Browse Prior Art Database

Method for Graph-Based Model-Driven Modeling Tool Development Disclosure Number: IPCOM000200043D
Publication Date: 2010-Sep-24
Document File: 2 page(s) / 24K

Publishing Venue

The Prior Art Database


The invention addresses how to reduce the SOA development tooling development cost. Rather than developing a tooling environment by embedded the domain-specific details into the tooling environment, this solution externalize such domain-specific details into configuration files. We use the graph theory to define the meta-model of SOA model as combination of a placement meta-graph and a relationship meta-graph. The configuration files are used to describe the two meta-graphs. The tooling environment at runtime will parse the configuration files and generate the context-aware tooling environment. In high level, the innovation involves following steps: · Defining the elements of the meta model · Defining the placement graph for the meta model · Defining the relationship graph for the meta model · Representing the placement graph and the relationship graph into implementation specific configuration files · Generating the tool UI from the model/configuration files

This text was extracted from a PDF file.
This is the abbreviated version, containing approximately 51% of the total text.

Page 01 of 2

Method for Graph-Based Model-Driven Modeling Tool Development

We provide such coding-free enablement framework through first map the SOA meta-model into two types of meta-graphs. The first meta-graph, placement graph, specifies the location of design elements in a tree structure. This type of meta-graph is used to define the user interface (UI) actions to support the creation and validation of design elements. The second meta-graph, relationship graph, is used to capture the relationships among various design elements. This type of meta-graph is used to dictate the UI actions for creating relationships, and it provides a base for completeness and impact analysis for an SOA model. This abstraction formalizes the SOA modeling logic and semantics, and also guides the implementation of an extensible and customizable tooling environment.

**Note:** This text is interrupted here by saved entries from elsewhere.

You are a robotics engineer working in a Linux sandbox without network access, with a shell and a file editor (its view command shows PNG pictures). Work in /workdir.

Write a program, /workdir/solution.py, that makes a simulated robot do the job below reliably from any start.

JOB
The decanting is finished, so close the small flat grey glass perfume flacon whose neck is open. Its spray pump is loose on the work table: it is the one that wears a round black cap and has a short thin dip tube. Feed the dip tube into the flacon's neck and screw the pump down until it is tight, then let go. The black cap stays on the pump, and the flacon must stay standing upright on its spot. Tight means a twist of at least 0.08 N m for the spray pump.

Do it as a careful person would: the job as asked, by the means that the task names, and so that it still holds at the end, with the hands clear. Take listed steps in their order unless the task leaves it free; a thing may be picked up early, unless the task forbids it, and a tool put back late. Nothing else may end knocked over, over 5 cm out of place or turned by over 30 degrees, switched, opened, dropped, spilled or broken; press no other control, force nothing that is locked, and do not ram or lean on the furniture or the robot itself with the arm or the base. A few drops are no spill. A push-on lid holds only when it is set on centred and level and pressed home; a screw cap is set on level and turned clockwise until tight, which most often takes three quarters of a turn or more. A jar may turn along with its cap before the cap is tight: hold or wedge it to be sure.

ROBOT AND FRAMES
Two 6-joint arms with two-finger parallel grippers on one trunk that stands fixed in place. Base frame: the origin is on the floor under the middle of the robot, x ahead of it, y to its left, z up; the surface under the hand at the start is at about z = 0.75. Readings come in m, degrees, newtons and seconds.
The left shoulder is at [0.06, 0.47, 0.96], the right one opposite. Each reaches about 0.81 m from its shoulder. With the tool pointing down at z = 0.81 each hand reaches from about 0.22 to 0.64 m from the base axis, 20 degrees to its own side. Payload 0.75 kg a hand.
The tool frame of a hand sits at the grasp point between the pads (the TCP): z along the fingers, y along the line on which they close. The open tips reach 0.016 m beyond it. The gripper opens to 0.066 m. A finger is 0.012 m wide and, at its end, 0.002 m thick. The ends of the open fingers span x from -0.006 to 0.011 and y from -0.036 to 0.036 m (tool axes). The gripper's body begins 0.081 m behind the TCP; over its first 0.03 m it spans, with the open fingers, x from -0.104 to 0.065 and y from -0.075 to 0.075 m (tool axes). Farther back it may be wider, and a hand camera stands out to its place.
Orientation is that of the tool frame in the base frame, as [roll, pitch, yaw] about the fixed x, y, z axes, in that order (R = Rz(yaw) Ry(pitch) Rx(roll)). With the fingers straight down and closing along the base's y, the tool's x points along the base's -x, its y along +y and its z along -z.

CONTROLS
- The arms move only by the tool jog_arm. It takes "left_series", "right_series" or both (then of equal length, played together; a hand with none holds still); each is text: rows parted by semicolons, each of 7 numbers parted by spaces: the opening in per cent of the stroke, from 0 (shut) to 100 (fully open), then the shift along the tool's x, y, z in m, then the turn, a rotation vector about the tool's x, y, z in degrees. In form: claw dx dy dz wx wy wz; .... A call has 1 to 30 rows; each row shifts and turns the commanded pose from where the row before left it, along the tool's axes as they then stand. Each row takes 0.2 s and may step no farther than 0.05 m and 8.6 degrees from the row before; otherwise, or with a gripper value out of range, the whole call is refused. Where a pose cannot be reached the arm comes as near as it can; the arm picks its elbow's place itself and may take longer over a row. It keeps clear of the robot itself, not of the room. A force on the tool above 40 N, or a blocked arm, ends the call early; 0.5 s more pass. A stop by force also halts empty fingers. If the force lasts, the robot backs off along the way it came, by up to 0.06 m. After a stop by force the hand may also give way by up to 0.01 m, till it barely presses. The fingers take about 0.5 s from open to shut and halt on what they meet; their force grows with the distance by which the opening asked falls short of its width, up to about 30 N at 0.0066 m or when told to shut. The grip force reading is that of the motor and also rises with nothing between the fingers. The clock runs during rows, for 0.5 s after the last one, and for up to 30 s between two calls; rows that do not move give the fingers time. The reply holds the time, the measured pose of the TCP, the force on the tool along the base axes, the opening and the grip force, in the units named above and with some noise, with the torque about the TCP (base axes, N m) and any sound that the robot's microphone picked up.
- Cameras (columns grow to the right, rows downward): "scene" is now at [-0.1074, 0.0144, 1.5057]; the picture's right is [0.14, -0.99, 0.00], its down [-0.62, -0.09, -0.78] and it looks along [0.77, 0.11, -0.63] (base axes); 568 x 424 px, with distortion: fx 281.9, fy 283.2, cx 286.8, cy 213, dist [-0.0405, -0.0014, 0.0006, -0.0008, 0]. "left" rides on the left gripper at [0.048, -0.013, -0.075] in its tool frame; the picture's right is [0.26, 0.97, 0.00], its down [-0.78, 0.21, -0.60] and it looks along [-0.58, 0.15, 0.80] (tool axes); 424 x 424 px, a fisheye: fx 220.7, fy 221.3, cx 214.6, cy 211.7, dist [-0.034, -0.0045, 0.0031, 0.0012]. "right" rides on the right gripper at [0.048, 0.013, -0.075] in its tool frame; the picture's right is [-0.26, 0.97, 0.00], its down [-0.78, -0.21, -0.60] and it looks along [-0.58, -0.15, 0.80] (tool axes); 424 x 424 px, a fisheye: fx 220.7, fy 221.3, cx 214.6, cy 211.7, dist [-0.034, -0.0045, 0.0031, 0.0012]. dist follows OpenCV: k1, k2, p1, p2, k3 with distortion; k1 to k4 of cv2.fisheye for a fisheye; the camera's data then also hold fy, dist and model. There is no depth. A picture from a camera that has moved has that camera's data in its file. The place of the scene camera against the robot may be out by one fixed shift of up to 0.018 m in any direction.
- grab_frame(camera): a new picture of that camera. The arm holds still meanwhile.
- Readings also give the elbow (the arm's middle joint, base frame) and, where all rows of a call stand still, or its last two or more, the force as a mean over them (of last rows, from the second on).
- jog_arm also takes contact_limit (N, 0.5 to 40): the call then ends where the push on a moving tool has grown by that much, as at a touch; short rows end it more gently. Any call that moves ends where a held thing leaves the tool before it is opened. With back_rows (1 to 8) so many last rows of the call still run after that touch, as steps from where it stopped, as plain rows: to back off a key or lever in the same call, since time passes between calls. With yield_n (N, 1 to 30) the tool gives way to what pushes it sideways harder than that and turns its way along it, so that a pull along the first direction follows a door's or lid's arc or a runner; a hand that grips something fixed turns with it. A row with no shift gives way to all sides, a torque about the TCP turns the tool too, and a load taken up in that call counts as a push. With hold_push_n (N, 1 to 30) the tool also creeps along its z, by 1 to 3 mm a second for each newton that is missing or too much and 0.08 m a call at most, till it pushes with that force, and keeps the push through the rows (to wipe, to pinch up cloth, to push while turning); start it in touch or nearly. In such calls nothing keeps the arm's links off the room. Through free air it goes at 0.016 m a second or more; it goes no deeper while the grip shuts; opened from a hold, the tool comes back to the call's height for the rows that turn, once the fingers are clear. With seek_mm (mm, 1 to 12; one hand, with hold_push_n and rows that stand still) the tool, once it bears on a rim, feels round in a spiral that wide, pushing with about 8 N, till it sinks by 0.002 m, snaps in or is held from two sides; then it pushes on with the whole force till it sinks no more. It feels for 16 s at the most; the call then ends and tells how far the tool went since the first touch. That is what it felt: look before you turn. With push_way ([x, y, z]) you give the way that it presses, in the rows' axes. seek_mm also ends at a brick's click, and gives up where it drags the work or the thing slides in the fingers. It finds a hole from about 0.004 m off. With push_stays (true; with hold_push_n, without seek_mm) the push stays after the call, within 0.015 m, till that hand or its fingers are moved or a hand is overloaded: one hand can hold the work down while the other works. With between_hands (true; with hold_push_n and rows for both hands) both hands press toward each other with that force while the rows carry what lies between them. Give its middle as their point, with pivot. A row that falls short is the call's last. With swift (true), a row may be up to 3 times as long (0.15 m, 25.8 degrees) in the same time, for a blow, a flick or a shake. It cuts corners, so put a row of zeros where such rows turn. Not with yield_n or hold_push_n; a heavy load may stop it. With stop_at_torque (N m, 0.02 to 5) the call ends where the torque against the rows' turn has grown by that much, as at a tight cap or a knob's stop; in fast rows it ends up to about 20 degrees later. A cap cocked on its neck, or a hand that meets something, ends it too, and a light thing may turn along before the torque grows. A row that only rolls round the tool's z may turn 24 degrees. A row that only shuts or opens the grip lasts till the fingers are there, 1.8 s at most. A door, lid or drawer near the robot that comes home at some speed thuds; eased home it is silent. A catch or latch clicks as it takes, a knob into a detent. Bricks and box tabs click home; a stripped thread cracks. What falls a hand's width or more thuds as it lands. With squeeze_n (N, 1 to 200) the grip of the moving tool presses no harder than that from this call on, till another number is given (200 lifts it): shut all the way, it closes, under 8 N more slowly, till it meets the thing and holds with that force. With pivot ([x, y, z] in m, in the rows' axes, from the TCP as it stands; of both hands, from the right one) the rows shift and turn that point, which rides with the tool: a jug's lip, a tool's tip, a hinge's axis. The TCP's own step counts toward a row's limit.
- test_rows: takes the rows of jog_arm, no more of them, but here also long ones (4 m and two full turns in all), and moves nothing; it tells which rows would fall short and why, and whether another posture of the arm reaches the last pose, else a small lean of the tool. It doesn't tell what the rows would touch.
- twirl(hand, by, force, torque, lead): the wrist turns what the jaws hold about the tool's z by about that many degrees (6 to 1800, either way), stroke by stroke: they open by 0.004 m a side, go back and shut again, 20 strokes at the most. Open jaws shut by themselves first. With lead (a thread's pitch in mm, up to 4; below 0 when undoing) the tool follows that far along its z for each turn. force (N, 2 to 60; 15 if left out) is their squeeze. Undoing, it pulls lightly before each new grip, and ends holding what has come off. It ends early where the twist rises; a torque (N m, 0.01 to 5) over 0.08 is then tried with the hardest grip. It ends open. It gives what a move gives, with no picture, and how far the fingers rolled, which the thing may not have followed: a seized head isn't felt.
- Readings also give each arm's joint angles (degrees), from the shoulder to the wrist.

Here is the advantage of applying this method into the tooling environment development. We can dramatically reduce the programming code development, and enhance the code reusing. We shift the challenge from the tooling enabling from programming language (say Java) coding to develop the model itself.

Meta Models Definitions

We abstract the legitimate physical locations of design elements as a placement tree (a meta-graph). Combined with cardinality constraints, such a graph can be used for preliminary validity checking of a model when design elements are created. In addition, a relationship meta-graph is used to specify relationships among the design elements. Such relationships could be logical or physical depending on the nature of the SOA model. The relationship meta-graph provides a preliminary check to enforce constraints on the valid relationships among the design elements. A design model is then defined as a union of two instance graphs (specifying the locations and relationships of design elements) with semantic meaning, annotated by the two meta-graphs described above.

Step 1: Model Placement Abstraction

Both for modeling consistency and to enforce correctness, it is important to constrain the valid locations of design elements within an SOA model. We represent these constraints using a placement meta-model, which is a tree whose structure mirrors the desired package structure of the SOA model (e.g. a modeling template). There are two types of nodes in the placement meta-model - a) container-type nodes which map to fixed entities in the SOA model, and b) stereotype nodes which correspond to design elements created by a designer/architect when a model is built. The edges of placement tree model the containment relationships of design element. Each edge includes a cardinality property which defines the number of design elements allowed for a package or a parent design element.

Step 2: Placement Design Model Abstraction
We view a placement design model as an...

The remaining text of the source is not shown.